Thursday 10 October 2019

Learning to Have Lost by Oz Hardwick


Oz Hardwick’s collection of prose poems Learning to have lost  the passing of time, memory, old age, illness, death and how these resonate and move within and around each other . True to form, Hardwick achieves a sense of a musical refrain and rhythm underpinning and connecting this absorbing collection. While the subject matter is weighty and the pain from the litany of loss candidly expressed, a resolute humour asserts itself throughout that is sometimes sinister, sometimes surreal, often surprising and enormously engaging.
Goodreads description

I was fortunate to hear Oz Hardwick read from this collection and from his most recent book The Lithium Codex at the Poetry Cafe Refreshed in Cheltenham. Both are collections of prose poems - put simply poems without line breaks, or prose with the rhythm and sensibilities of poetry. But that definition does not do prose poetry justice, it combines elements of both prose and poetry, existing in some sort of liminal space, not unlike magic realism. Maybe that is why I found so much magic realism in these poems. 

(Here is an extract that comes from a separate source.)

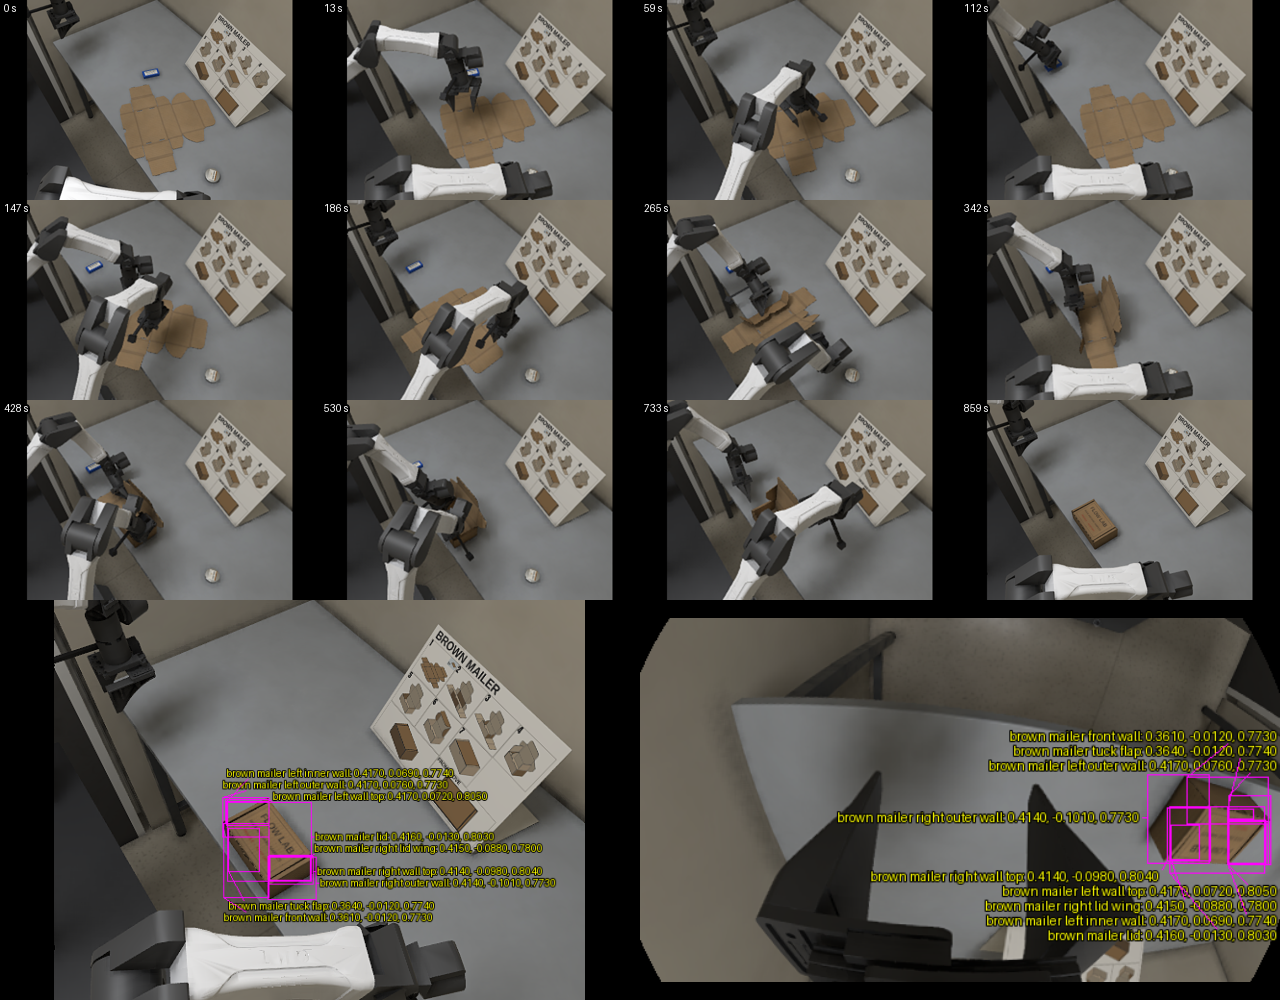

In Graduation a man opens his old school bag and sees that the books had all grown back into trees, with damp grass all around, and there were birds, like notes on telegraph wires, singing a song he'd written in an abandoned bandstand. The Universal Petting Zoo opens with the words Every time she returns from feeding the animals, she is smallerI could go on quoting sublime bits from every poem, where reality shifts as you read and suddenly you are somewhere else, somewhere no less true. I love the way Oz Hardwick's poems riff. It isn't a surprise that  Hardwick is also a musician. Nor was I surprised to hear that Hardwick is influenced by Richard Brautigan ( I reviewed Brautigan's Sombrero Fallout in this blog here). 

I love this slim book of poetry. Do buy a copy, but guard it. I lent my copy to my husband and had to fight to get it back!